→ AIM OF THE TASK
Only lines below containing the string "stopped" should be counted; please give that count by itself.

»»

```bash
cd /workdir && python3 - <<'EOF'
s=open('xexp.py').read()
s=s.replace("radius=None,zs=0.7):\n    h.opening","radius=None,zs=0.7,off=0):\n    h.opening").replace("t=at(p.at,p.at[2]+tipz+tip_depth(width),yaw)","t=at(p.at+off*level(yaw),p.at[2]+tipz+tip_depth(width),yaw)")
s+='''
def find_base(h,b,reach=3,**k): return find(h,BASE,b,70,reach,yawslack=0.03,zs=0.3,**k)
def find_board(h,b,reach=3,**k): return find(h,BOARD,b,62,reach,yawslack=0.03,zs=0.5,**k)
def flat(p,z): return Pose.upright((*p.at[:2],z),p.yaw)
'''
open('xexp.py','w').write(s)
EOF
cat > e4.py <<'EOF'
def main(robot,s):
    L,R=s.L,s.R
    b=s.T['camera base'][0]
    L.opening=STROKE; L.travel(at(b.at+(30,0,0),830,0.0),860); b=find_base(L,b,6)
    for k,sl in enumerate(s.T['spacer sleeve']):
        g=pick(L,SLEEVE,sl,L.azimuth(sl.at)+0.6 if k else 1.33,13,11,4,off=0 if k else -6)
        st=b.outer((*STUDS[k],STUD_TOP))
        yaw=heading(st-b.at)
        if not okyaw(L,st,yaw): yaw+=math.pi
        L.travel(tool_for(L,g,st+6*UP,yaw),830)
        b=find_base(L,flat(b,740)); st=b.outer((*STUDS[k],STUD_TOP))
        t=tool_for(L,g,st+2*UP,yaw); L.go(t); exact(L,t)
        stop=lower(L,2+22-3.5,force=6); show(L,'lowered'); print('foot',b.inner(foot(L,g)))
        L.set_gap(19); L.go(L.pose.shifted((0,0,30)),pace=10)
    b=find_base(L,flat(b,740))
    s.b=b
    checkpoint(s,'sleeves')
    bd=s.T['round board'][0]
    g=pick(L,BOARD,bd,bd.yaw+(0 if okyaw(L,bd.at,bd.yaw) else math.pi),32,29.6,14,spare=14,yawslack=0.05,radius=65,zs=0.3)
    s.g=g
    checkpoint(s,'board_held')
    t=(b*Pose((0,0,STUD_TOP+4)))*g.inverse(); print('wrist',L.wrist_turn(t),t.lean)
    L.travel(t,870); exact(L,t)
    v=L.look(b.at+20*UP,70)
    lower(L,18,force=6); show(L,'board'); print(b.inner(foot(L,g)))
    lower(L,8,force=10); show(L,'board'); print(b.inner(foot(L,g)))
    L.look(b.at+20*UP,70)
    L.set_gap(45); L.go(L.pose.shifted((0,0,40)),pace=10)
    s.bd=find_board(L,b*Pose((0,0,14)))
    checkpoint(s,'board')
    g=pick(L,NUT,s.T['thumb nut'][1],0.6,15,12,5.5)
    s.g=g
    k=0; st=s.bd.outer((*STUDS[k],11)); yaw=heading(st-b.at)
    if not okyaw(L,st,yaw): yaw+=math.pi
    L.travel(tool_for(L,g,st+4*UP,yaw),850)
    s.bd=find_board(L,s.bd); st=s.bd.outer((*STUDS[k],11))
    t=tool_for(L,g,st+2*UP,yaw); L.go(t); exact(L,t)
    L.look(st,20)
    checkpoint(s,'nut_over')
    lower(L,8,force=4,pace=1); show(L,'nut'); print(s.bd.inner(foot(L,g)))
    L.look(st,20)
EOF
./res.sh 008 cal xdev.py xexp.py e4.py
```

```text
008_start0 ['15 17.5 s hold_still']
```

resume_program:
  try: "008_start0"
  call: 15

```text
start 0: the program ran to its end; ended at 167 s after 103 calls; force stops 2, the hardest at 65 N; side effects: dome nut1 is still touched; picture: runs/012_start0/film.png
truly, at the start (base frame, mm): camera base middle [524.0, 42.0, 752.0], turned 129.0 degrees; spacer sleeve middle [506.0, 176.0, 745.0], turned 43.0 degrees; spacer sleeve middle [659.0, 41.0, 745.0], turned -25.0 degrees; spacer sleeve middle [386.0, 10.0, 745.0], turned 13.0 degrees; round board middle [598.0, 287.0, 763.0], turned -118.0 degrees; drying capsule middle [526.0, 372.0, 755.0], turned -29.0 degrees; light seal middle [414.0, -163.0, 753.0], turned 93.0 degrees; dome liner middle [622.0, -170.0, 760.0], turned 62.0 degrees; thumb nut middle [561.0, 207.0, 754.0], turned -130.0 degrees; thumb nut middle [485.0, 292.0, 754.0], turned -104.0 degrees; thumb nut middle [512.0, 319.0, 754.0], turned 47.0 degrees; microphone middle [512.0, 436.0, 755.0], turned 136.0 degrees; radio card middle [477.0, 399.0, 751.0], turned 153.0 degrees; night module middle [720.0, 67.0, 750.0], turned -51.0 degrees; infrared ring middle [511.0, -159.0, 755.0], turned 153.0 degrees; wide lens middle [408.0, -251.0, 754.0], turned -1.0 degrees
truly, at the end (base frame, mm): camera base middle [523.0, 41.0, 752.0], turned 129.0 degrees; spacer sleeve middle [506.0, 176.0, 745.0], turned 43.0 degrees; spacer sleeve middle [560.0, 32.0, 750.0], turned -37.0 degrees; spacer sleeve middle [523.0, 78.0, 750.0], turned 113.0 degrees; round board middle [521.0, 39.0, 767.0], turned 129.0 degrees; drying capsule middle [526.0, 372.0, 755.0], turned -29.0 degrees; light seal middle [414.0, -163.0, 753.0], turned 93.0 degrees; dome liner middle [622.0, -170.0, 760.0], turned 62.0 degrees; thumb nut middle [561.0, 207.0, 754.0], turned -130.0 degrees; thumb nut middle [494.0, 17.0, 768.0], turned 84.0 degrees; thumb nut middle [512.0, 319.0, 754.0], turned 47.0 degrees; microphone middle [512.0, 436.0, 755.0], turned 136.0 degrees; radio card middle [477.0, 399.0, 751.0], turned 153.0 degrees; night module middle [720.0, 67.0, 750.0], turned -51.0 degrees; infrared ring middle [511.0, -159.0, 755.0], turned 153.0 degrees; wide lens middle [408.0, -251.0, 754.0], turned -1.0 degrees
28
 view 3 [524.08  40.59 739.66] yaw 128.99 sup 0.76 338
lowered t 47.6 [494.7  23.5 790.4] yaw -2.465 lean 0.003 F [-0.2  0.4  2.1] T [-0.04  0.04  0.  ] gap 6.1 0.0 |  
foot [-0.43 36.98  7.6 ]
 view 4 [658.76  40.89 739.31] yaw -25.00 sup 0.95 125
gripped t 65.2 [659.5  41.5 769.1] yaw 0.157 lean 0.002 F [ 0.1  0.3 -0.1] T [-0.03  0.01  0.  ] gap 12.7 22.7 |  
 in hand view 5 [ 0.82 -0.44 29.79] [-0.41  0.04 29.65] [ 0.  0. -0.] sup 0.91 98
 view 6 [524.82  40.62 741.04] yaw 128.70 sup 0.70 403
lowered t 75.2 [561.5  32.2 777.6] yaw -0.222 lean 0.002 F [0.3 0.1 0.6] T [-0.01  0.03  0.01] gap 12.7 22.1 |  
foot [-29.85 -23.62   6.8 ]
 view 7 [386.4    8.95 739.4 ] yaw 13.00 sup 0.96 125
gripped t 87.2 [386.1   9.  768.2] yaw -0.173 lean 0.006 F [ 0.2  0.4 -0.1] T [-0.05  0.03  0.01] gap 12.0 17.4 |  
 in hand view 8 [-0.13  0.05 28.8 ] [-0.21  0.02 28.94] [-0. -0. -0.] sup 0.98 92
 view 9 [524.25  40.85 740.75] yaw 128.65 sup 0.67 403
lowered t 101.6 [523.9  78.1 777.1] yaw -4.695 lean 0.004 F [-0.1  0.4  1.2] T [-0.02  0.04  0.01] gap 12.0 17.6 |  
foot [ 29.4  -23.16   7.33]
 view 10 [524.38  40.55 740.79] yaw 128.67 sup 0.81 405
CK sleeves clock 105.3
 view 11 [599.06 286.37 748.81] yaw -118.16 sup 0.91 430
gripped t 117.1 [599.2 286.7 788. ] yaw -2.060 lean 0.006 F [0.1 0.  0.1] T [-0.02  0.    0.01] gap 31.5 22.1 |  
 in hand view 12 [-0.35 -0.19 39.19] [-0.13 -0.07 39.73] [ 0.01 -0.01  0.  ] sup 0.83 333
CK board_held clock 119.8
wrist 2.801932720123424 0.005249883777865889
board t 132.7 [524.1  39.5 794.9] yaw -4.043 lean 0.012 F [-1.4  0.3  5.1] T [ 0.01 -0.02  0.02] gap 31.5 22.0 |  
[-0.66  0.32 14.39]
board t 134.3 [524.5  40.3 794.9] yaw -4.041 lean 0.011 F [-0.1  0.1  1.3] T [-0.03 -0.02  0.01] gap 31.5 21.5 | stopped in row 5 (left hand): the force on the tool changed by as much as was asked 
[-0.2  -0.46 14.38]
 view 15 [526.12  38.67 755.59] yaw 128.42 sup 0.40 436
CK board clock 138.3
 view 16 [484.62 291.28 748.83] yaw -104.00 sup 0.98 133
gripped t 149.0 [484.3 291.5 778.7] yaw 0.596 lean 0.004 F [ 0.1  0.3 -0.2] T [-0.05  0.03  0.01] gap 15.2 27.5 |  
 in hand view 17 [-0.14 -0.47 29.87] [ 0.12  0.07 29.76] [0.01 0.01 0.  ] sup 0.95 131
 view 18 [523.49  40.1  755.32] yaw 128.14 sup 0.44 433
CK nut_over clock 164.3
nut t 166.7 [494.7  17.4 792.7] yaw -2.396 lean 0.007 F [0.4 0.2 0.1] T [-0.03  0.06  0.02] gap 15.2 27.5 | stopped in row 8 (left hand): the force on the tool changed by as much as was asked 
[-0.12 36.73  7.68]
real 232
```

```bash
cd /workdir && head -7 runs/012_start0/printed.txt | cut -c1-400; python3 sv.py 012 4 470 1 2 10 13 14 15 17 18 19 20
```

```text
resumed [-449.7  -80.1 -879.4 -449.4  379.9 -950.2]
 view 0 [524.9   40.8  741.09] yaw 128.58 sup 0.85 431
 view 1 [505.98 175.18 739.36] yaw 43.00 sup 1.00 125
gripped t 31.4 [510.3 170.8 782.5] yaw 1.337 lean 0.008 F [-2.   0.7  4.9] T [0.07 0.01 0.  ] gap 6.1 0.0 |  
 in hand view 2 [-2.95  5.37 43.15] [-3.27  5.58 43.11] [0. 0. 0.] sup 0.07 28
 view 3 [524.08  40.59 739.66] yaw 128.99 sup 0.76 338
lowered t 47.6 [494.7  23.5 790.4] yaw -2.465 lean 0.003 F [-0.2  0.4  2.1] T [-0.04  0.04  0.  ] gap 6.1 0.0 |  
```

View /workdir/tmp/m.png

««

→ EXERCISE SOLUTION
2